Sorsby’s lawyer moves fast to stop NFL penalties
Brendan Sorsby’s – Brendan Sorsby hired attorney Jeffrey Kessler in May, and Kessler has already begun building a case aimed at preventing the NFL from blocking his supplemental-draft path. The concern: the league could reject his application or suspend him, citing eligibility a
Brendan Sorsby didn’t just hire an attorney in May and move on. He brought in Jeffrey Kessler for a specific kind of fight—one Kessler has taken up before, in court, pushing back on both the NCAA and the NFL.
For weeks. the question attached to Sorsby’s next step has been whether he can enter the supplemental draft if his eligibility isn’t restored. In that scenario, Kessler’s presence becomes more than a procedural detail. The concern is that he could try to force the NFL to allow immediate entry “with a clean slate. ” stripping the league of roadblocks before a judgment is even fully formed.
Now, a source with knowledge of the situation says Kessler has already started working to make sure the league doesn’t impose punishment that could derail Sorsby’s effort to join the NFL. The NFL has multiple ways it could respond, and the anxiety around the league’s options has sharpened.
One possibility is straightforward: the league could try to reject Sorsby’s application for the supplemental draft. Another would be more consequential. The NFL could suspend Sorsby, crafting an outcome it ties to the integrity of the NFL’s gambling policies.
That fear isn’t built on a vague history. Commissioner Roger Goodell previously duplicated the five-game suspension imposed by the NCAA on Ohio State quarterback Terrelle Pryor. who later became a third-round pick of the Raiders in the 2011 supplemental draft. In that decision, Goodell expressly cited the “integrity of, and public confidence in” the league’s eligibility rules.
Goodell also wrote about Pryor in a way that now looms over any case that resembles a player trying to use timing and eligibility structure to change consequences. He said: “In my judgment. allowing players to secure their own ineligibility for college play in order to avoid previously determined disciplinary consequences for admitted conduct reflects poorly not on college football — which acted to discipline the transgressor — but on the NFL. by making it into a sanctuary where a player cannot only avoid the consequences of his conduct. but be paid for doing so.”.
If the NFL chooses to follow that same line of reasoning with Sorsby, the argument would be that the quarterback ultimately used the NFL as that “sanctuary,” avoiding consequences tied to conduct by benefiting from how eligibility plays out.
For now, multiple teams are concerned that Goodell could impose a significant suspension on Sorsby. Kessler’s job. the source says. pivots on that exact point: keeping the league from turning eligibility and discipline into a detour that costs Sorsby months—or more—while the decision process stretches out.
Kessler’s court experience has made him a familiar adversary for the league in these moments. But the stakes for Sorsby are immediate and career-defining, and the timing of the legal response is the clearest sign of how closely everyone is watching what comes next.
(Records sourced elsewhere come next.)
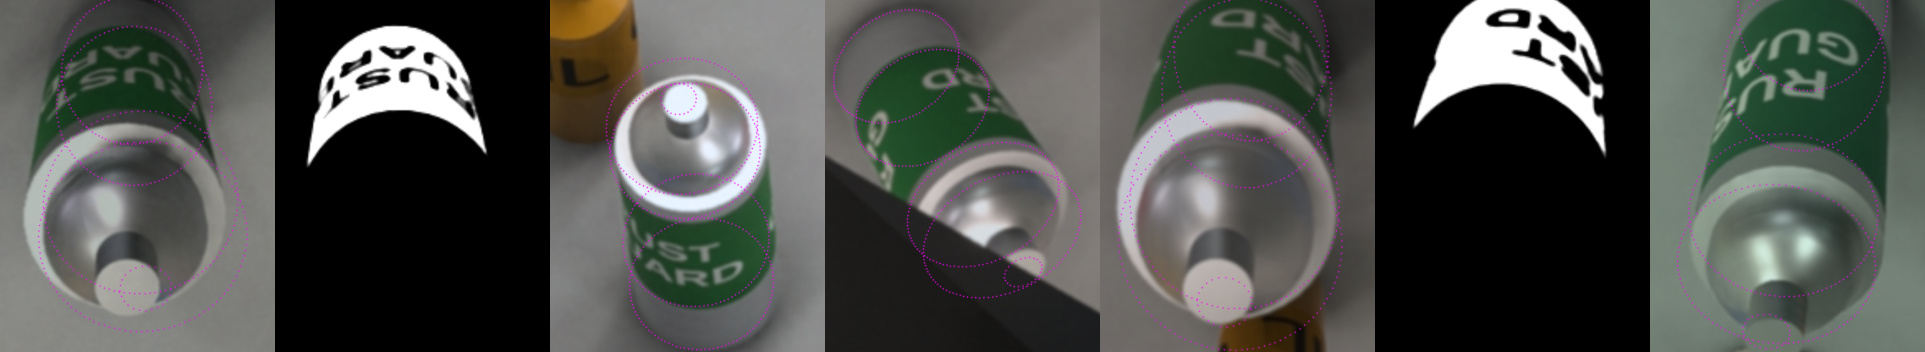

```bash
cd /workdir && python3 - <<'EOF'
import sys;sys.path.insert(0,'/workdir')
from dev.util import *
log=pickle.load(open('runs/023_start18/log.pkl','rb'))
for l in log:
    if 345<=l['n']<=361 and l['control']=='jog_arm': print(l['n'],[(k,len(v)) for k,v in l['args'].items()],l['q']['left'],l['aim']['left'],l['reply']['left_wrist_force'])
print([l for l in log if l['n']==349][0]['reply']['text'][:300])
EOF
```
Brendan Sorsby Jeffrey Kessler NFL supplemental draft Roger Goodell Terrelle Pryor Ohio State Raiders gambling policy eligibility rules legal challenge NCAA suspension
NFL penalties always seem like they’re waiting for someone to slip up.
So they hired a lawyer in May and now it’s “moving fast”? Idk why the league needs more drama, just let him play. Sounds like Goodell gonna do the same old suspension thing.
I don’t get it, doesn’t “supplemental draft path” mean he already qualifies? Like if he got into the NCAA thing and then it’s wrong, why isn’t the NCAA the one getting sued not the NFL. Also Terrelle Pryor… that was because of gambling integrity?? feels like they’re mixing stuff.
Kessler is already building a case like a week after May?? That’s wild. And they keep saying “clean slate” like that’s a legal button you can push. If the NFL suspends him for “gambling policies” that’s kinda insane because he didn’t even gamble, he’s just trying to get drafted right? Seems like the league uses whatever excuse fits the headlines. Terrelle Pryor got suspended and then somehow it worked out, so I’m guessing this ends up the same? maybe?